We need better prediction markets, but that too is only the beginning. We need a much bigger infrastructure for cataloging, arraying, sorting, and connecting predictions. Stay tuned for more ideas about how to do this.
Black & White
There have been a spate of books in recent years warning about the dangers of black and white thinking. Kahneman’s “Thinking Fast and Slow,” Julia Gaelf’s “The Scout Mindset,” Annie Duke’s “Thinking in Bets,” and Jonathan Haidt’s, “The Righteous Mind” and “Coddling of the American Mind.” I don’t recall seeing in any of these books the idea that true vs false is just another instance of black and white thinking. It is though! And everyone must abandon truth or we’re all going to die! (See what I did there?)
I’m not suggesting we throw away truth, or the true/false lens, but we need to understand the limitations of viewing the world this way. We like truth because we want things to be simple. But that’s not what the world is like. Its messy and truth is hard.
I’m not arrogant, or stupid enough to think that I can settle a debate that the most famous philosophers of all time have been wrestling with. Truth as an idea, and in any particular case, is still super important, but also super elusive. Delphiosis is just a tool for trying to push aside some of our human shortcomings, so that we get our asses kicked by existence a little bit less.

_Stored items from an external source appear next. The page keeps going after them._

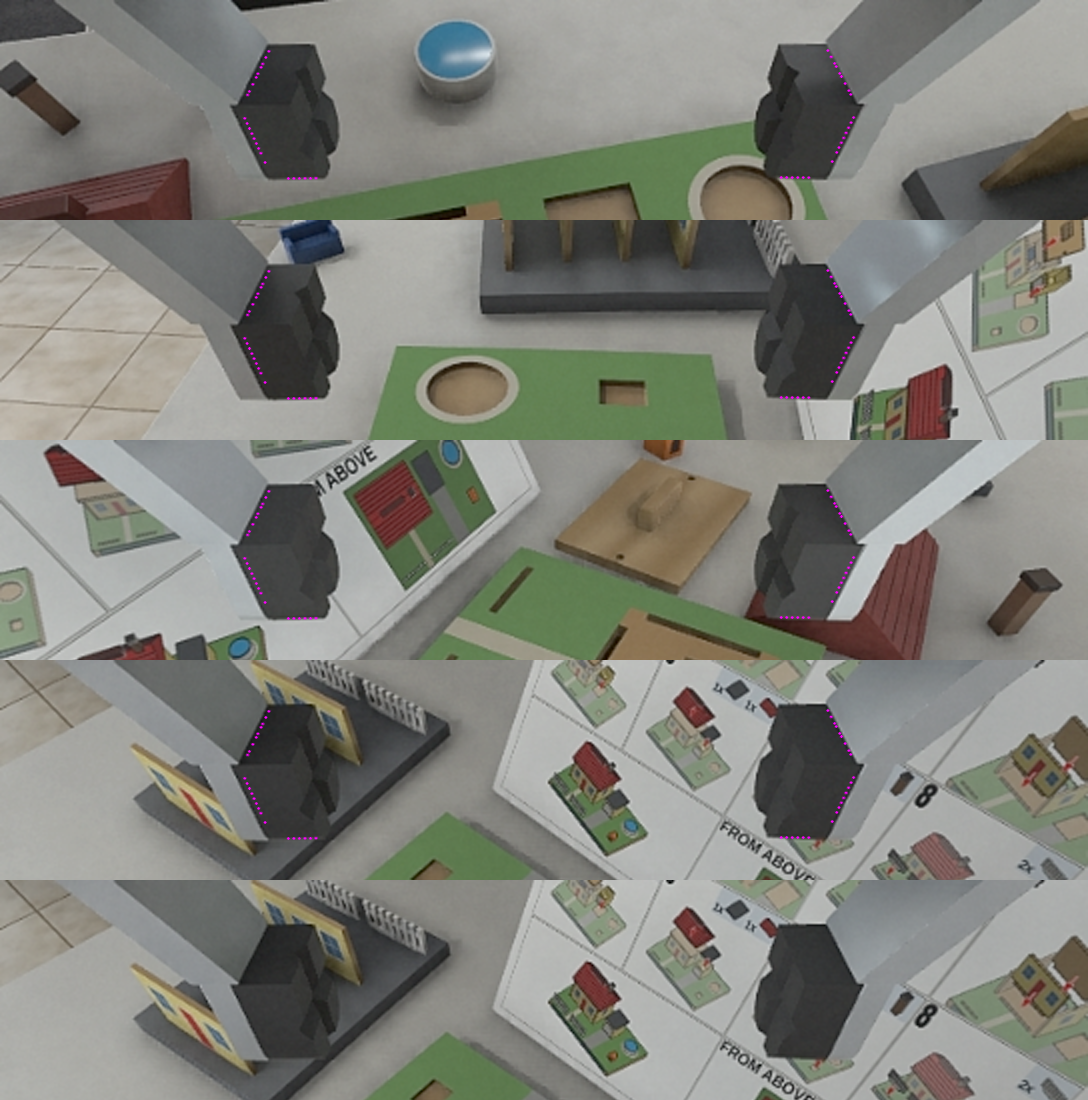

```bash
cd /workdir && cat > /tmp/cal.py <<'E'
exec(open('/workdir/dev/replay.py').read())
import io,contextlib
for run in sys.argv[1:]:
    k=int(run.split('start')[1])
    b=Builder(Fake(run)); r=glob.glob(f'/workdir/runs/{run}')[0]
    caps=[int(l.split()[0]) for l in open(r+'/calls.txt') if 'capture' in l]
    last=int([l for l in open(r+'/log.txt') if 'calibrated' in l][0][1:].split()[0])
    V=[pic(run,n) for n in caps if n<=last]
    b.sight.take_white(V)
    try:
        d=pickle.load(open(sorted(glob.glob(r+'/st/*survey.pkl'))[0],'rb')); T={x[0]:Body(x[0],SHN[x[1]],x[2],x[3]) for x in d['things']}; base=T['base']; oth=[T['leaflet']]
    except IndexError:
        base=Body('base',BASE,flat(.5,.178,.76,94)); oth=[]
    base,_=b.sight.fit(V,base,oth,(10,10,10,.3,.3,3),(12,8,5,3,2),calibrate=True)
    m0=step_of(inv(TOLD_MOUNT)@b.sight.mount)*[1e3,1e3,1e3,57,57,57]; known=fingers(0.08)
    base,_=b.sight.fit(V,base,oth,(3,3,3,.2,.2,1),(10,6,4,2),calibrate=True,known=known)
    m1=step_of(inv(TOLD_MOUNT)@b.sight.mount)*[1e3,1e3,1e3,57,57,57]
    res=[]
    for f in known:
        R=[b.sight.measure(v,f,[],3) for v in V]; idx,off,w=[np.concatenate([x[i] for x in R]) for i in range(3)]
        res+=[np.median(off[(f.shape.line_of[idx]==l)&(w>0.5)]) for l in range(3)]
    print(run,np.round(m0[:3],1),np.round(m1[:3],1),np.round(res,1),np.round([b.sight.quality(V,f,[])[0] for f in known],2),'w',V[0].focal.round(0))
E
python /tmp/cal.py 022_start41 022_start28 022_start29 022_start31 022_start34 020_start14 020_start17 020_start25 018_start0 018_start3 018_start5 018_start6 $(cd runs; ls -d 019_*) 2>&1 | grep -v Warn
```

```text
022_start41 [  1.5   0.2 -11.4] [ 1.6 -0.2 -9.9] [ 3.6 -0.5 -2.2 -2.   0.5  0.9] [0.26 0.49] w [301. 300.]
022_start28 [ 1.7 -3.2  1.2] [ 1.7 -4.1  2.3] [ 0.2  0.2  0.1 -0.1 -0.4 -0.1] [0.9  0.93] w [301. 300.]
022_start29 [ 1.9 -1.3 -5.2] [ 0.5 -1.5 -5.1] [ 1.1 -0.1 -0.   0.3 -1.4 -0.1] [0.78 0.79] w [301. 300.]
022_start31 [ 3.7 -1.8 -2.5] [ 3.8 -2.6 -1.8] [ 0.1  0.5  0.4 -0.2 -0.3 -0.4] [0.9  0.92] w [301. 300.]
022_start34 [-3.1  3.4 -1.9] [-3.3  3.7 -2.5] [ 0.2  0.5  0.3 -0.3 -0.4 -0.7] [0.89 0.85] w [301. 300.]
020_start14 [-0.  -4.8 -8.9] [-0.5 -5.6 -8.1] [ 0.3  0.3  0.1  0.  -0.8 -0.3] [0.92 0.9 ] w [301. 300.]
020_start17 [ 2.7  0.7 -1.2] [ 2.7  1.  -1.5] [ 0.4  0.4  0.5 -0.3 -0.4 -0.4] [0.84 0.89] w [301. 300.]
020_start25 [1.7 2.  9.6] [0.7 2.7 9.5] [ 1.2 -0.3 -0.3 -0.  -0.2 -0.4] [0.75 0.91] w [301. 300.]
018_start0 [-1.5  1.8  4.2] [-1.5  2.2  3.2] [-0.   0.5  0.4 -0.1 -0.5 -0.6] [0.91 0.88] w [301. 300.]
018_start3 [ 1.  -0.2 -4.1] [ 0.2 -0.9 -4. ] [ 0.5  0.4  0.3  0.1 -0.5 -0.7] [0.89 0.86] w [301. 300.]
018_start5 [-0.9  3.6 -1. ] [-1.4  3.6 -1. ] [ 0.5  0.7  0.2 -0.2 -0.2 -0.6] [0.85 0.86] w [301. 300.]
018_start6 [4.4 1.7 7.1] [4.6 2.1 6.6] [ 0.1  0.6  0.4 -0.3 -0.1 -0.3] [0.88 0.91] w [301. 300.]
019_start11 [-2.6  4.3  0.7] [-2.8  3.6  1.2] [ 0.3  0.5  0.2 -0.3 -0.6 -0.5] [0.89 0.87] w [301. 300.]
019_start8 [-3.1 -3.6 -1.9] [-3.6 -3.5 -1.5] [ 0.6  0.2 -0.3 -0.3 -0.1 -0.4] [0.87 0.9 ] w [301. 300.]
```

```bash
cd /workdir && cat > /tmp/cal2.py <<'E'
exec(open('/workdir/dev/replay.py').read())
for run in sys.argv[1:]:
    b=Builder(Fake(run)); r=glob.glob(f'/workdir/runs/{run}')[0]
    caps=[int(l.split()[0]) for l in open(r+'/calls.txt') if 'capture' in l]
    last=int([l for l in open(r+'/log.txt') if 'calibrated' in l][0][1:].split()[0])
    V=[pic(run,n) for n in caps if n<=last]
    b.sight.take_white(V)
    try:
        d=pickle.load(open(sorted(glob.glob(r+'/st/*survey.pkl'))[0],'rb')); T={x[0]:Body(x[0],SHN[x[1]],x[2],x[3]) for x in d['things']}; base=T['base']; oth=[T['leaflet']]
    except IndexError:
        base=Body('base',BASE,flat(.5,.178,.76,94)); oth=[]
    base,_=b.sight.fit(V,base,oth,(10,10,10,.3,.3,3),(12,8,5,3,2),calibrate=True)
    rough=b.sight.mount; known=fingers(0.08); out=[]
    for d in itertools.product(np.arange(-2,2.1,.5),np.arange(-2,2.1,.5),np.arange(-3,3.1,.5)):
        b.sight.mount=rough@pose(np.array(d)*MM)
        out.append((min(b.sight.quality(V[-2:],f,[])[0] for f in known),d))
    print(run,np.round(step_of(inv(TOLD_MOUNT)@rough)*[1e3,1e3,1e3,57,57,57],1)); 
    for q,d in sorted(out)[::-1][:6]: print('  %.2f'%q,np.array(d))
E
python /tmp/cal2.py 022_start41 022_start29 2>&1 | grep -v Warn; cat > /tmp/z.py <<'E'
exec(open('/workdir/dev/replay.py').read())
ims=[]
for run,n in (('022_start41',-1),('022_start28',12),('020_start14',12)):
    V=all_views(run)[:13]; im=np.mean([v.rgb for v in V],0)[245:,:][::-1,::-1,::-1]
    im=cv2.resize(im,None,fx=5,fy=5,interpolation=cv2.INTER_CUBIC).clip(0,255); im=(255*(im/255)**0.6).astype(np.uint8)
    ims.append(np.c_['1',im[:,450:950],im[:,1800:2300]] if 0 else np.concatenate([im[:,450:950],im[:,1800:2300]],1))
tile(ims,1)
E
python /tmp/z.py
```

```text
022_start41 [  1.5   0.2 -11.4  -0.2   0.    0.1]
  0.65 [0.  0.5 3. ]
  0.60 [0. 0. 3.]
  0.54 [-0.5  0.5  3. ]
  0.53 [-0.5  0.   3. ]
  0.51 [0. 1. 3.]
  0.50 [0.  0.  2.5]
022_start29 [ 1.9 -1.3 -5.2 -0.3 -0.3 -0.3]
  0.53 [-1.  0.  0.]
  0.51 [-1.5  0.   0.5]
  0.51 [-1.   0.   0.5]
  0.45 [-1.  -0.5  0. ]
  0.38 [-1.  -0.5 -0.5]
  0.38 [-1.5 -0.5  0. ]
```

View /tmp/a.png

Will it work? I don’t know.
What do you predict?
I'm with you on most of this, but you lost me with the societal battles. We're being torn apart for fun & profit. Here's an example of how like minded most Americans are. Somewhere very close to 10% of the people want to ban all abortion. Somewhere around 8% want to allow all abortion, all the way to 39 weeks. Around 70% say 15 weeks is OK, the balance is shortly thereafter.
Currently, one party holds all the cards at the federal level, owning the Senate, House, & White House. They could easily pass a law providing a legal right to abortion at 15 weeks. They'd have 70% of the population behind them. Do they do this? No, they stoke the battle for fun & profit.